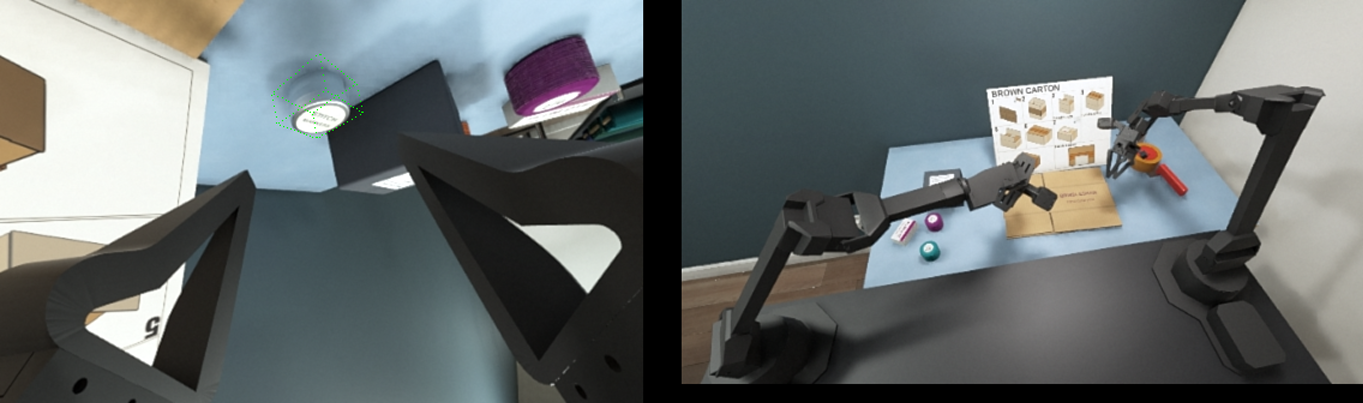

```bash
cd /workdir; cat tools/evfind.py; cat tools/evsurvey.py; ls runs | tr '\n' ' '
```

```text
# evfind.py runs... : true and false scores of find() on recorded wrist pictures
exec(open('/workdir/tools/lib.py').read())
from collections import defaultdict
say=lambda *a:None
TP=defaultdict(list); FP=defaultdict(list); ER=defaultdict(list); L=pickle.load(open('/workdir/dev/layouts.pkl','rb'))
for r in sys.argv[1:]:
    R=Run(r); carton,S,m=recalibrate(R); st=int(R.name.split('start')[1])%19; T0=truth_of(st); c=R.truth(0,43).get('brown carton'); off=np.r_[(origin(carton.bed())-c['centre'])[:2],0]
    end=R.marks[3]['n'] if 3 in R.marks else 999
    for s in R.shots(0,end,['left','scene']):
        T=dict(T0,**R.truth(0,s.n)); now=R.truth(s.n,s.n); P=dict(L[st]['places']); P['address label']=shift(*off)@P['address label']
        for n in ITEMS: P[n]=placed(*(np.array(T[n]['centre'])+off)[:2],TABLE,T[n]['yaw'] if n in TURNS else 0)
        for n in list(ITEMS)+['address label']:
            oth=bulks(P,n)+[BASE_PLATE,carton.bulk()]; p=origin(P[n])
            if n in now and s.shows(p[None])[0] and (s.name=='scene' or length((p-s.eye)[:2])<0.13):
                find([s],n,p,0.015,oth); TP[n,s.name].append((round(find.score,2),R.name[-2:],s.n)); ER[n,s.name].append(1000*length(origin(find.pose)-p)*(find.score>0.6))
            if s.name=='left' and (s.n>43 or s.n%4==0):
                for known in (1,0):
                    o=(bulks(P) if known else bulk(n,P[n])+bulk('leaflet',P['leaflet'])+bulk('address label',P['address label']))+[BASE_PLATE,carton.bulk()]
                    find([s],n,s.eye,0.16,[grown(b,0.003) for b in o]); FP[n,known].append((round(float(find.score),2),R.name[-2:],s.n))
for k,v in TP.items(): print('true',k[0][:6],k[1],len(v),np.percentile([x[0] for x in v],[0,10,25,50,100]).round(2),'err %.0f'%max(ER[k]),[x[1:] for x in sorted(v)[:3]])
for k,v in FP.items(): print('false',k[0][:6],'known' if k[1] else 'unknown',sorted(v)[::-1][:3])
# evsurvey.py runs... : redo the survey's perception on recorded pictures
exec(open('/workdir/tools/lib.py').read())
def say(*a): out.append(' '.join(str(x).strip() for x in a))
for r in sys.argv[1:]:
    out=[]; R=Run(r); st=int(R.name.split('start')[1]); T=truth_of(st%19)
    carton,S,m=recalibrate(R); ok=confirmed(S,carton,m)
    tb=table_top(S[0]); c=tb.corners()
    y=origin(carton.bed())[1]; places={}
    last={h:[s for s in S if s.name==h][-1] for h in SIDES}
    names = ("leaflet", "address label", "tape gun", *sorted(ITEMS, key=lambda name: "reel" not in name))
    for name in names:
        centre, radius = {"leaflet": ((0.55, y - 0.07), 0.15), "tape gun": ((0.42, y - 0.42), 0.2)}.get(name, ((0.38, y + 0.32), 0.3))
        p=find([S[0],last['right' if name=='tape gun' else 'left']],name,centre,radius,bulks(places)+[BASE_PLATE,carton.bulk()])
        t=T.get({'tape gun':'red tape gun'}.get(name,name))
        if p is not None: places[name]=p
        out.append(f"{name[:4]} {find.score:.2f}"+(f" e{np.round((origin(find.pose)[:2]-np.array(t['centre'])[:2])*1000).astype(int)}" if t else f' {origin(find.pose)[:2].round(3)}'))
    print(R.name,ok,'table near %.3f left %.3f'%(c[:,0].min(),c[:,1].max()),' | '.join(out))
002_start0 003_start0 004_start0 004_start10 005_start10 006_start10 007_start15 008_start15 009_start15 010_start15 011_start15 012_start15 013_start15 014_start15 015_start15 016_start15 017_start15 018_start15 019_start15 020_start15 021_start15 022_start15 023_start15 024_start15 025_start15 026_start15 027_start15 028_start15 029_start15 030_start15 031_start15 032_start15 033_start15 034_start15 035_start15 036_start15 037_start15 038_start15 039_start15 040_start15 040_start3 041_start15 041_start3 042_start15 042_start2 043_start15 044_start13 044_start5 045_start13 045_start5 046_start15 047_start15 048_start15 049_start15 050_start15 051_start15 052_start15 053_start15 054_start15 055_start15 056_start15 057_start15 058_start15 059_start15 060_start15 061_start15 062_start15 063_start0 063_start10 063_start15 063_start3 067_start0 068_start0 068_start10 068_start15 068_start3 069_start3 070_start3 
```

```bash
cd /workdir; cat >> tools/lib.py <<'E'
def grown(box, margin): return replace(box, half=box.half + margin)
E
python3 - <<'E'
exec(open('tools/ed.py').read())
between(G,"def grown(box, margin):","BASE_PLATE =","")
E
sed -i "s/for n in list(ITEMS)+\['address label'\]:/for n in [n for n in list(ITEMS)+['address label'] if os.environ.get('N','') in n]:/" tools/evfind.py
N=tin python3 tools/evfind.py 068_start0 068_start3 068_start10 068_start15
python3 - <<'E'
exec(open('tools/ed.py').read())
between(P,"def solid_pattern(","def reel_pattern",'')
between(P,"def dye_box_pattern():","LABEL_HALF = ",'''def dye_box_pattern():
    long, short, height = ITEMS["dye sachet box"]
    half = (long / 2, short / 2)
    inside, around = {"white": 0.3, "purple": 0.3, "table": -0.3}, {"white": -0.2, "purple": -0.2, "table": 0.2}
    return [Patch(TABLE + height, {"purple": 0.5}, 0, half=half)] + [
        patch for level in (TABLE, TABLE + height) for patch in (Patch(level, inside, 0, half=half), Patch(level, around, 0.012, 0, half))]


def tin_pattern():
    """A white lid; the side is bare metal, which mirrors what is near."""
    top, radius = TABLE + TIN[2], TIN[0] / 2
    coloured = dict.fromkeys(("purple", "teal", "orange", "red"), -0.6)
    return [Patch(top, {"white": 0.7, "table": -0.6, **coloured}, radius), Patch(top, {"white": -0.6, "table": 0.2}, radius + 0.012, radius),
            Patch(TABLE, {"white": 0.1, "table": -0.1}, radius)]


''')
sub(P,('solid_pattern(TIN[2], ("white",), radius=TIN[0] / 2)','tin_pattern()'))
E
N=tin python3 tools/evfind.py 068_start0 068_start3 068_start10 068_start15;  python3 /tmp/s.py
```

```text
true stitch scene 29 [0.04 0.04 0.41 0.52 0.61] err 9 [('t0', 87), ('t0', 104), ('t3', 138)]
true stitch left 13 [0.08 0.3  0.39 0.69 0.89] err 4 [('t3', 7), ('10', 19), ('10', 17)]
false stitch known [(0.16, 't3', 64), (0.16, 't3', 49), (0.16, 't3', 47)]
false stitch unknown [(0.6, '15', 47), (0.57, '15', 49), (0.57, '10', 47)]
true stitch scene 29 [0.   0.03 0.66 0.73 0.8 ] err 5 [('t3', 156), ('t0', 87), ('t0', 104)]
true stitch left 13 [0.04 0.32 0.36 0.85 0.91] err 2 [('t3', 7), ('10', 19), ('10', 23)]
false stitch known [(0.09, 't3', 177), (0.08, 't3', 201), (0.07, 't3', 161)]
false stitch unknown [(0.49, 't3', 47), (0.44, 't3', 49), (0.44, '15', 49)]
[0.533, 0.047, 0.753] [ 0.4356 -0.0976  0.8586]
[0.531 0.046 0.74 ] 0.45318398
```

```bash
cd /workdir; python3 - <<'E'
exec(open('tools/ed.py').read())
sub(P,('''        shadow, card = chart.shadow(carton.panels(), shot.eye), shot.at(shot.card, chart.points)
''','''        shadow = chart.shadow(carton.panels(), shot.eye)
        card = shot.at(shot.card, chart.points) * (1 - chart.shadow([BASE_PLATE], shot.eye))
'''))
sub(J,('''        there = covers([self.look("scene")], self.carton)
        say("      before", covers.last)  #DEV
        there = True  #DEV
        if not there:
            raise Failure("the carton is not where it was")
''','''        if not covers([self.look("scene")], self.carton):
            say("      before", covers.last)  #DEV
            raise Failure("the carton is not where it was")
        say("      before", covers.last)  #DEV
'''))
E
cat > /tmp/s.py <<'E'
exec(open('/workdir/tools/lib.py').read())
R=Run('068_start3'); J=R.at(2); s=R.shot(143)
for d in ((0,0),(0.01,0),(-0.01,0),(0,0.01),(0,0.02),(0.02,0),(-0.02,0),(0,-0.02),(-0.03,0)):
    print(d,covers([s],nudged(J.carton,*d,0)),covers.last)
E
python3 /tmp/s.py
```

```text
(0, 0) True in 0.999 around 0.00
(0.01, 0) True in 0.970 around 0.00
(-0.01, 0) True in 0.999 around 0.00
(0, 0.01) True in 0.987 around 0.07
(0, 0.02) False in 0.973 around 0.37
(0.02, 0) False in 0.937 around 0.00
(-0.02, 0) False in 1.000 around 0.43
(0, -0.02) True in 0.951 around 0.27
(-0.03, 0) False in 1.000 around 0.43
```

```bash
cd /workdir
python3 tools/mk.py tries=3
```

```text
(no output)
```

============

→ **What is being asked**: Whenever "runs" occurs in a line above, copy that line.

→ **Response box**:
cd /workdir; cat tools/evfind.py; cat tools/evsurvey.py; ls runs | tr '\n' ' '
# evfind.py runs... : true and false scores of find() on recorded wrist pictures
# evsurvey.py runs... : redo the survey's perception on recorded pictures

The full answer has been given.